Which means for our asset as example:
  • Looking at the maximum DrawDown of -40.3 days in the last 5 years of KLA, we see it is relatively lower, thus worse in comparison to the benchmark SPY (-33.7 days)
  • Looking at maximum DrawDown in of -40.3 days in the period of the last 3 years, we see it is relatively smaller, thus worse in comparison to SPY (-24.5 days).

MaxDuration:

'The Maximum Drawdown Duration is an extension of the Maximum Drawdown. However, this metric does not explain the drawdown in dollars or percentages, rather in days, weeks, or months. It is the length of time the account was in the Max Drawdown. A Max Drawdown measures a retrenchment from when an equity curve reaches a new high. It’s the maximum an account lost during that retrenchment. This method is applied because a valley can’t be measured until a new high occurs. Once the new high is reached, the percentage change from the old high to the bottom of the largest trough is recorded.'

Using this definition on our asset we see for example:
  • Looking at the maximum days under water of 341 days in the last 5 years of KLA, we see it is relatively smaller, thus better in comparison to the benchmark SPY (488 days)
  • Looking at maximum days under water in of 341 days in the period of the last 3 years, we see it is relatively smaller, thus better in comparison to SPY (488 days).

AveDuration:

'The Drawdown Duration is the length of any peak to peak period, or the time between new equity highs.
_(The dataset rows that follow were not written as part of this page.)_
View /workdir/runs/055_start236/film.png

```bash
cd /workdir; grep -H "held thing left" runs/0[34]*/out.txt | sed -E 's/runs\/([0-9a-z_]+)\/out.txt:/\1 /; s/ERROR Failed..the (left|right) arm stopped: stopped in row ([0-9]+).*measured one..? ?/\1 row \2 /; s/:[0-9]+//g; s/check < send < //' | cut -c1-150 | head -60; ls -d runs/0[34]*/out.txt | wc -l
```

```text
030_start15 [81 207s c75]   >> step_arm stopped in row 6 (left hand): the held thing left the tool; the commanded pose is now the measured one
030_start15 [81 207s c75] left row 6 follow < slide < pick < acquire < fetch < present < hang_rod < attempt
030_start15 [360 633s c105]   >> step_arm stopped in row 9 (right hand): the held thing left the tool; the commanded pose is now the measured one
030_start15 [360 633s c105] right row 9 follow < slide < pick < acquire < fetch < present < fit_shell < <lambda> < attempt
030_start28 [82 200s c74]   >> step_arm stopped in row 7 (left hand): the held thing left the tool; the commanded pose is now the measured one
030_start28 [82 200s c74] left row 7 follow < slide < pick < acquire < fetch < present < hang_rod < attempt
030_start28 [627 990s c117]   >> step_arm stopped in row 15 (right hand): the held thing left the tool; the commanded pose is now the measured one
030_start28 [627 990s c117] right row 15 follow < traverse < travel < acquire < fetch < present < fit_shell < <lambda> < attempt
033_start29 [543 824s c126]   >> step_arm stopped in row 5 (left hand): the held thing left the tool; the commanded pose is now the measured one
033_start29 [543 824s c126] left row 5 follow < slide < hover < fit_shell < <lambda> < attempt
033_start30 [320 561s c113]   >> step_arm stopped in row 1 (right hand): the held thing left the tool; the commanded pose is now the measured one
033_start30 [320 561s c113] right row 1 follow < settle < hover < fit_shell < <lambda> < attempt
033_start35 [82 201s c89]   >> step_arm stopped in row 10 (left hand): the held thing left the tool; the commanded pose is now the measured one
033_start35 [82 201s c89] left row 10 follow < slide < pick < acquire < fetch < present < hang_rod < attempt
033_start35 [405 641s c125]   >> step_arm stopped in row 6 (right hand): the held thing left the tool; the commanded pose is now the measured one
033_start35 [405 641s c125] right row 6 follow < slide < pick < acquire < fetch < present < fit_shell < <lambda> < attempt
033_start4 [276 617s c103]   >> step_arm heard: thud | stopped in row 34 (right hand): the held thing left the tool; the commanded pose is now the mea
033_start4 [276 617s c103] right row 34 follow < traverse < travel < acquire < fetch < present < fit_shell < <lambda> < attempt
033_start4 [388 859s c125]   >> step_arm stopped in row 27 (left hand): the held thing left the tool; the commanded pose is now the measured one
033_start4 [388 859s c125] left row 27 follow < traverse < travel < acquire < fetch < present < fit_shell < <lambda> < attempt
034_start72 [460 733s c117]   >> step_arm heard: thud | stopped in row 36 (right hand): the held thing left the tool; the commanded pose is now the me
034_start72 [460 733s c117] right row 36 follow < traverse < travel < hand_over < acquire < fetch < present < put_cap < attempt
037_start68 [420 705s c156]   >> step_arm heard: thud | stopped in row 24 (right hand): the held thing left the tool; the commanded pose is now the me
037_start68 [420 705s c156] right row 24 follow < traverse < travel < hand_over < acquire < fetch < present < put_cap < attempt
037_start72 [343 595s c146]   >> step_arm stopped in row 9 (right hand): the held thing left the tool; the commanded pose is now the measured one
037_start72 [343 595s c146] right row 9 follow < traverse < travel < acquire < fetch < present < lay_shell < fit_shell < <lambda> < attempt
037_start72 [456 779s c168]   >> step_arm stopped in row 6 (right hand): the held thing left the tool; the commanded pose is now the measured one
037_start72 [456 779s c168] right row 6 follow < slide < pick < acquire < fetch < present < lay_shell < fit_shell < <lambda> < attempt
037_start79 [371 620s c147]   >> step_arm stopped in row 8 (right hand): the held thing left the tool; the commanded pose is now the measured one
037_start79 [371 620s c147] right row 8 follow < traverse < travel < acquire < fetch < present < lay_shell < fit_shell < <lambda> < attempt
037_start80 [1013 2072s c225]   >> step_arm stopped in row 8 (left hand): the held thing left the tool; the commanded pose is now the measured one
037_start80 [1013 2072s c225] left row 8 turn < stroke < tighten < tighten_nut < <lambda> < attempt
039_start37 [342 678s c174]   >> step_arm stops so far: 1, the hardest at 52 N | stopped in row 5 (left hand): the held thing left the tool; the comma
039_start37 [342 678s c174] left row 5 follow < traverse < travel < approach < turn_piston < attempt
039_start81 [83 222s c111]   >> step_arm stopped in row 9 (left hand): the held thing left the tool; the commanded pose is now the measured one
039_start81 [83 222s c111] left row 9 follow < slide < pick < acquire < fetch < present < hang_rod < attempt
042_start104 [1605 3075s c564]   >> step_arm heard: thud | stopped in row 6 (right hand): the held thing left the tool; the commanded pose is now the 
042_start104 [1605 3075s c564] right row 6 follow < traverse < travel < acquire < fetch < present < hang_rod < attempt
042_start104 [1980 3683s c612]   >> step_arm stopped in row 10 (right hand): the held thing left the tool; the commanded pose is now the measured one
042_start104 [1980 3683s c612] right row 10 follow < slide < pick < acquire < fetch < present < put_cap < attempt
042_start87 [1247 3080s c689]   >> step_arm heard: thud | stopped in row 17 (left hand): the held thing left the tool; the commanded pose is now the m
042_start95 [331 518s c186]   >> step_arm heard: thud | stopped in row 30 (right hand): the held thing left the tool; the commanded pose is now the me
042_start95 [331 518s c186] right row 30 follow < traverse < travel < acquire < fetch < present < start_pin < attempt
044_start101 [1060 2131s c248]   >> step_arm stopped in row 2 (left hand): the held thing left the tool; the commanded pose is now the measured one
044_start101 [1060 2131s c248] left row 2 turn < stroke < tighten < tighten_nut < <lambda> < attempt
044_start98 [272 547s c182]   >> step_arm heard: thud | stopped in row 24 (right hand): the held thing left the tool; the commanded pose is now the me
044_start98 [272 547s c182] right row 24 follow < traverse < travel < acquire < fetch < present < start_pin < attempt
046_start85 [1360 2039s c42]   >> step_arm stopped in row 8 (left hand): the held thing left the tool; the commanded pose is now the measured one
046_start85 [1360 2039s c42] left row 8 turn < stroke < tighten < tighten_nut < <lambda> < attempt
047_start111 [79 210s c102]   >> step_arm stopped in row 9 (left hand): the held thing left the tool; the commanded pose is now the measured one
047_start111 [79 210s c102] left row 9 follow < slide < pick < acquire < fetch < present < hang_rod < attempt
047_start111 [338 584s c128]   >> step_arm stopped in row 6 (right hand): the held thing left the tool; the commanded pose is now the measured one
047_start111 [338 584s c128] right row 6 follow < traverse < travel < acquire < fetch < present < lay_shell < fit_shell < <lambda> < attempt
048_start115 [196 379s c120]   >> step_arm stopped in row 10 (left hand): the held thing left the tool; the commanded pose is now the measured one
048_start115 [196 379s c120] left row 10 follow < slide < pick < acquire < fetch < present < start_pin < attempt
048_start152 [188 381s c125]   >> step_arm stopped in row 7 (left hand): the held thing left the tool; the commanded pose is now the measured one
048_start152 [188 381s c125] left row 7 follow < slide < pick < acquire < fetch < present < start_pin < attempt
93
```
The Avg Drawdown Duration is the average amount of time an investment has seen between peaks (equity highs), or in other terms the average of time under water of all drawdowns. So in contrast to the Maximum duration it does not measure only one drawdown event but calculates the average of all.'

Using this definition on our asset we see for example:
  • The average days below previous high over 5 years of KLA is 68 days, which is smaller, thus better compared to the benchmark SPY (123 days) in the same period.
  • During the last 3 years, the average time in days below previous high water mark is 91 days, which is smaller, thus better than the value of 180 days from the benchmark.

Performance (YTD)

Historical returns have been extended using synthetic data.

Allocations ()

Allocations

Returns (%)

  • Note that yearly returns do not equal the sum of monthly returns due to compounding.
  • Performance results of KLA are hypothetical and do not account for slippage, fees or taxes.